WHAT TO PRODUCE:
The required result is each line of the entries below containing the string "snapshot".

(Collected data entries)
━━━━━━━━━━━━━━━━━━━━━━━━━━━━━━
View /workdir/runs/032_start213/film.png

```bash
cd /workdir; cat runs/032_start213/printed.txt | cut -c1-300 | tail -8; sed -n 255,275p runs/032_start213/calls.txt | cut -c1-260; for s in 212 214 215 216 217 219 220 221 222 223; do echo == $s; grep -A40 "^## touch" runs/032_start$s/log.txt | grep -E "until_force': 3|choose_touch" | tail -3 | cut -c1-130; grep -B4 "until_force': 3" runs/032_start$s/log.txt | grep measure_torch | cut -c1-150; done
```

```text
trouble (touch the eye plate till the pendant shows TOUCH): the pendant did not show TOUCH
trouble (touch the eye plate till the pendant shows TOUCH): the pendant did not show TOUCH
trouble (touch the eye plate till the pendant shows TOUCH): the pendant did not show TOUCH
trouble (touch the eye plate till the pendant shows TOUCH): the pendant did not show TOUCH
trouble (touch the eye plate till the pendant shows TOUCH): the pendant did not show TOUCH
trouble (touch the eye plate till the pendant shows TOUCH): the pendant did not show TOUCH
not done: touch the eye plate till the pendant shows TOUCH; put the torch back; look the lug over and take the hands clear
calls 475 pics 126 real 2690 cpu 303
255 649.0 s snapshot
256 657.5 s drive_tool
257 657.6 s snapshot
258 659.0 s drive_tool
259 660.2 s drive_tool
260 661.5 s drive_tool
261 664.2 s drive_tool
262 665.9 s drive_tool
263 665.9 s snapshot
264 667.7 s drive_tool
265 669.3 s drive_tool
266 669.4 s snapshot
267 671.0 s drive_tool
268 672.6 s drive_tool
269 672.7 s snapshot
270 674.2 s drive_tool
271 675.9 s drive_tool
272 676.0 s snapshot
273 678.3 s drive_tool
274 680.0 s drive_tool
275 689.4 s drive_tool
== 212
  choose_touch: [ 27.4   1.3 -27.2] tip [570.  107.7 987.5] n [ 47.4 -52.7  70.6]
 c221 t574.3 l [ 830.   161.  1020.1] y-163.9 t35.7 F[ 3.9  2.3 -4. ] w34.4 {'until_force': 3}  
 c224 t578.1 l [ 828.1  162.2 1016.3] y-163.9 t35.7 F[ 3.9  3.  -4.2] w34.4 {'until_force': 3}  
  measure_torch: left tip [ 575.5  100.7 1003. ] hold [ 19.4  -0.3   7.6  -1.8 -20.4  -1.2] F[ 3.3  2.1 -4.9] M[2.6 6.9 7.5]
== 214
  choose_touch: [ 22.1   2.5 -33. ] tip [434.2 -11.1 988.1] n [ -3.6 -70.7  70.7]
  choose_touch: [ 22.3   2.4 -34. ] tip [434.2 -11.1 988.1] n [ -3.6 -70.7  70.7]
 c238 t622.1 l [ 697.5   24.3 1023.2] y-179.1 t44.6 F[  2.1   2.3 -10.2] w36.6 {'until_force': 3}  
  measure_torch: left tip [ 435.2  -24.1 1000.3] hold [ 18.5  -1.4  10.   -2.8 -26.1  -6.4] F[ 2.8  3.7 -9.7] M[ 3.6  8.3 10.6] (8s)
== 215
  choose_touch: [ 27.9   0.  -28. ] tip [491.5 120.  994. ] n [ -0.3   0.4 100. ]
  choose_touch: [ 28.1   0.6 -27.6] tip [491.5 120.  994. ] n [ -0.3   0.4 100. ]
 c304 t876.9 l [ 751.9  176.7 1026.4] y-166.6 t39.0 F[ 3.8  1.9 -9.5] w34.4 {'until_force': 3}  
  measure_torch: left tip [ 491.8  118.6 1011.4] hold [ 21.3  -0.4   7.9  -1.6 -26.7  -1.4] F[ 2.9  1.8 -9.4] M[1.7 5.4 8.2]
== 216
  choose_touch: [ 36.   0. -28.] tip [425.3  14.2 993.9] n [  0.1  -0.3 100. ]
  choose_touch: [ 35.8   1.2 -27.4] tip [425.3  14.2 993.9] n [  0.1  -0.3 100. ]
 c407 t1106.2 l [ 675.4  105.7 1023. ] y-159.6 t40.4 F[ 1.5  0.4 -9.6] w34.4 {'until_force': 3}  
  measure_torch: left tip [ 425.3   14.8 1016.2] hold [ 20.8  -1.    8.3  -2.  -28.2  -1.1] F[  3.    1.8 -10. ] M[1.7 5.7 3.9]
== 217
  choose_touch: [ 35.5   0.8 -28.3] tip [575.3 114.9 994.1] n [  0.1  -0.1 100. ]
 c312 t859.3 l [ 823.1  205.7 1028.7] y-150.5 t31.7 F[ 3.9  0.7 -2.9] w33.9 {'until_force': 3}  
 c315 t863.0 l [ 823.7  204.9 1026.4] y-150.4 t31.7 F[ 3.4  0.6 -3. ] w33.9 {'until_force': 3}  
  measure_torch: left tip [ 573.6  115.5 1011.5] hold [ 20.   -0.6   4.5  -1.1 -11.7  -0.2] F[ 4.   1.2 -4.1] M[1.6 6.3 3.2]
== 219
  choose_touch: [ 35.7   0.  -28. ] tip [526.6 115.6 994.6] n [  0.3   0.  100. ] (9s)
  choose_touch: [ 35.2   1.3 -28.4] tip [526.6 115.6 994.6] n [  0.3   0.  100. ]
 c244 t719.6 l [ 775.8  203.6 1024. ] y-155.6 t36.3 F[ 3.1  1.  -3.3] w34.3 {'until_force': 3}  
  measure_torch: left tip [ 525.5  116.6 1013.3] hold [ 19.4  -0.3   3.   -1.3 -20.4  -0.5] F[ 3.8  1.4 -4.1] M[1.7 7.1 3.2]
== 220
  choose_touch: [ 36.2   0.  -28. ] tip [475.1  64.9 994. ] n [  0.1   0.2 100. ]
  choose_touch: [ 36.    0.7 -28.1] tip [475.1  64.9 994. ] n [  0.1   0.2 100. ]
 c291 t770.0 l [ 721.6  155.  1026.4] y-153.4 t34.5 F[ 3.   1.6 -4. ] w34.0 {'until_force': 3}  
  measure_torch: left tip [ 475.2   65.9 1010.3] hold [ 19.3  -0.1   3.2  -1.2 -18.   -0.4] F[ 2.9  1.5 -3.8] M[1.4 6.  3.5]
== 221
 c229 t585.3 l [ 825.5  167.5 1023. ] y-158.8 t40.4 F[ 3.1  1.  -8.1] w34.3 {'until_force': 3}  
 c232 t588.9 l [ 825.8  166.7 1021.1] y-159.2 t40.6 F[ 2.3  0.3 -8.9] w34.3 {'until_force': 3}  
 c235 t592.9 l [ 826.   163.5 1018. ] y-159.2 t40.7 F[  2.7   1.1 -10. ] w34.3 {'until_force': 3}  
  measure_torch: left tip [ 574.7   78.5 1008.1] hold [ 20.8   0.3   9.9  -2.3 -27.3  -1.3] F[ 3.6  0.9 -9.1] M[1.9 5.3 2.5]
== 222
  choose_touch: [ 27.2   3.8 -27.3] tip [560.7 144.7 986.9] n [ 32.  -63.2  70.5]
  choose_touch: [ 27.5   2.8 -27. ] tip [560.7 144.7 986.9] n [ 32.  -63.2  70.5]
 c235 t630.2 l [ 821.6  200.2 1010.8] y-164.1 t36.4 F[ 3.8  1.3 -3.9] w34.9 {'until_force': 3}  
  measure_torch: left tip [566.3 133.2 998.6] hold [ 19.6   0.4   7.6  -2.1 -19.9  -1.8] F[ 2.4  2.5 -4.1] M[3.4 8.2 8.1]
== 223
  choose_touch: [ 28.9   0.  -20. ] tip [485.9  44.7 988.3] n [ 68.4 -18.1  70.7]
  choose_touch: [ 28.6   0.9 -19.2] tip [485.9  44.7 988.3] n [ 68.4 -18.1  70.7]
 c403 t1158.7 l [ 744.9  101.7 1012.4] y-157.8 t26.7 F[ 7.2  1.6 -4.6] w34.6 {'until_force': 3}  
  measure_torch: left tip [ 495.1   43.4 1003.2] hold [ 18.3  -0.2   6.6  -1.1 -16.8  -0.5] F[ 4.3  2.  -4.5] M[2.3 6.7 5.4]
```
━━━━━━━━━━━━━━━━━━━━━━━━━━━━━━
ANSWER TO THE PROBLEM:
255 649.0 s snapshot
257 657.6 s snapshot
263 665.9 s snapshot
266 669.4 s snapshot
269 672.7 s snapshot
272 676.0 s snapshot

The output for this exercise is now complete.